As much as I hate to do it, I have to cut Mister Bush a little slack.  He’s a mouth-breathing nincompoop, and a lot of people a lot smarter than he is haven’t learned the lessons of Vietnam either.

Senator John McCain (Republican-Arizona), a distinguished Vietnam War veteran and a prisoner of war in that conflict, says we need to put another 20,000 ground troops into Iraq.  That would bring the total U.S. troop strength in that country to roughly 160,000.  McCain seems to have forgotten that 500,000troops were deployed to Vietnam at the height of that war.  A fat lot of good they did.  

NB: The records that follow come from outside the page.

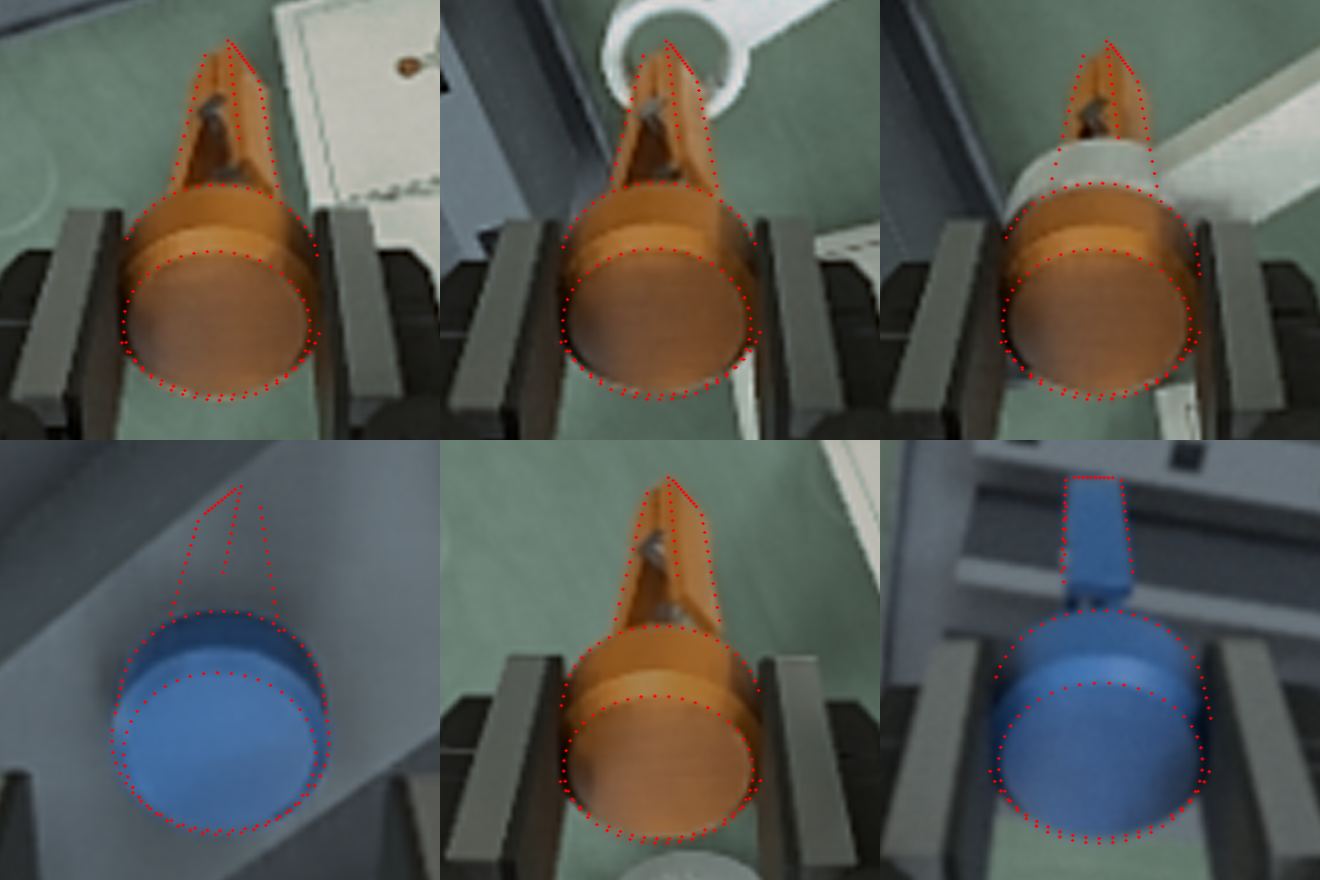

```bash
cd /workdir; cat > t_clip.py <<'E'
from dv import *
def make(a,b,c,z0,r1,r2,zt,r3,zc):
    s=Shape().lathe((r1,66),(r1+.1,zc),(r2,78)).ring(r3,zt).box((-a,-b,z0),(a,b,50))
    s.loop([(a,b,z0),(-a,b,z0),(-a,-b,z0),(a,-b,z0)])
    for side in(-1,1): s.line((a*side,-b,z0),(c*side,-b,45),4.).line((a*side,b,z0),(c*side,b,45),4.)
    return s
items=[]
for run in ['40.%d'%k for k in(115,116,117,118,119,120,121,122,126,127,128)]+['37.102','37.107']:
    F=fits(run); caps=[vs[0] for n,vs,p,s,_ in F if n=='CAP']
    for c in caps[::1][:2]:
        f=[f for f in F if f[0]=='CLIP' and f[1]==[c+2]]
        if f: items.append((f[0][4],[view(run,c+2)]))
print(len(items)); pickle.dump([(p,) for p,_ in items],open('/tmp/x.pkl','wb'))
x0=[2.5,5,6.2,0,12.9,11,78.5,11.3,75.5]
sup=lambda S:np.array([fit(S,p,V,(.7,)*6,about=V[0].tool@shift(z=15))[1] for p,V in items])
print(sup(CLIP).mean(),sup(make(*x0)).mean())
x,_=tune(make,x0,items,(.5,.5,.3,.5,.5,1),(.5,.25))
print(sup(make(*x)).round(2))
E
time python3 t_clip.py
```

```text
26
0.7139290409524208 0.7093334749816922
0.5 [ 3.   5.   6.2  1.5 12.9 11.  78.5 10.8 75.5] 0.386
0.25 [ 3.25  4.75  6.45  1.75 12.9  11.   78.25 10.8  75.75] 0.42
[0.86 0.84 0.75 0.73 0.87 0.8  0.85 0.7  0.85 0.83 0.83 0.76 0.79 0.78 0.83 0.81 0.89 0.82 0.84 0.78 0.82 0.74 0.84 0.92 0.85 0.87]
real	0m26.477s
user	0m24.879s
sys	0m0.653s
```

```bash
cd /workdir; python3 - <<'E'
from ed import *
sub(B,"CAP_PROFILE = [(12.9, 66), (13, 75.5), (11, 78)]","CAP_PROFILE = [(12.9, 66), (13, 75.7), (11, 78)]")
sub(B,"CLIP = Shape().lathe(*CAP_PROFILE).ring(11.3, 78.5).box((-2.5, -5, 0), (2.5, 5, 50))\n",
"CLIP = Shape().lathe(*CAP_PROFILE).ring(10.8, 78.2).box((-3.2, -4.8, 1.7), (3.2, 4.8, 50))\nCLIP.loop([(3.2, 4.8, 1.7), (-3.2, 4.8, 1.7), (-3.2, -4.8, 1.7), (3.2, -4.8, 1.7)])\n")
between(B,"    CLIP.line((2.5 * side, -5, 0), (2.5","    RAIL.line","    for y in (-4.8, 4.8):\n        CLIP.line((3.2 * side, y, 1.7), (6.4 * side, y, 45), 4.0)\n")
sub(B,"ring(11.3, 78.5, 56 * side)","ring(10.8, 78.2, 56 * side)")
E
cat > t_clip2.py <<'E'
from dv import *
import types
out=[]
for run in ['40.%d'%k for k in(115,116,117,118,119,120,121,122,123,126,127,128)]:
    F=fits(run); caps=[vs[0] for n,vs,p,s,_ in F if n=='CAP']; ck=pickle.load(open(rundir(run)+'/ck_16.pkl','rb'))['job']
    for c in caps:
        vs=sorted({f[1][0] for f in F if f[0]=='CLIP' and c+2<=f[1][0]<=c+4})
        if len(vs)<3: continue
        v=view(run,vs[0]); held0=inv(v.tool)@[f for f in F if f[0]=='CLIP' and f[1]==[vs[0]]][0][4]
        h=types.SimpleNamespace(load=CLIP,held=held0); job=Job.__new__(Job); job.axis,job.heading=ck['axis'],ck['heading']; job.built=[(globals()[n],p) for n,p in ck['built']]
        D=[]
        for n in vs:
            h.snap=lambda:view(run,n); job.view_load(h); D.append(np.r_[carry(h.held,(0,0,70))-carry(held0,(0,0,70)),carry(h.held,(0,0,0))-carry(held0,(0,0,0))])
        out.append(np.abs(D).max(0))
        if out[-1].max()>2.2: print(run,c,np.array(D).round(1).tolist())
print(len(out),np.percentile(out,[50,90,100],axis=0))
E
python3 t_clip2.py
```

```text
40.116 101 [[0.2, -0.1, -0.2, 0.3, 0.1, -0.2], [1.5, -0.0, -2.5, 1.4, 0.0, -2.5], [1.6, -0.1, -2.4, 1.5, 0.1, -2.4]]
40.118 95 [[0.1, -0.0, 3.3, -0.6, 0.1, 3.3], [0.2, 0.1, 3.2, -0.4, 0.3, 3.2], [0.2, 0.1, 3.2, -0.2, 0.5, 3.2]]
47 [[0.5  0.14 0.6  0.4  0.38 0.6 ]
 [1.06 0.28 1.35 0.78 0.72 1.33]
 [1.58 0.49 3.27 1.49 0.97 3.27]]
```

Then we have Senator Joe Lieberman (Bipartisan-Connecticut), the left-right chicken winger who spent as much time in combat for his country as Dubya, Bill Clinton, Ronald Reagan, Dick Cheney and John Wayne combined.  On Meet the Press recently, he expressed concern that “…we can lose the war here at home if we don’t begin to be bipartisan about it and, and regain the confidence and some hope for the American people.”

Joe’s hearkening back to the war hawks’ favorite cry about the Vietnam conflict–that we lost the war on the home front.  Balderdash.  We lost the Vietnam War in Vietnam, thanks to incompetent politicians and generals who got us into a bad war for bad reasons and conducted it with bad strategies.  

We’re not losing the “war on terror” at home.  We’re losing it in Iraq and Afghanistan.  A new strategy in those two theaters of operations sure as shooting won’t regain my “confidence and hope” because it’s “bipartisan,” and certainly not if it’s decided upon by politicians like Lieberman and McCain–or generals like John Abizaid and George Casey.  

Testifying before Congress last week, Abizaid , head of Central Command, insisted on maintaining the “status quo” in Iraq.  Drawing down troop strength is a bad idea, he told the Senate, but no more troops are needed either.  He also said timetables and “troop caps” are a bad idea.  And he cautioned against congress or anyone else criticizing political and uniformed leadership in the war because that might give aid and comfort to “the enemy.”  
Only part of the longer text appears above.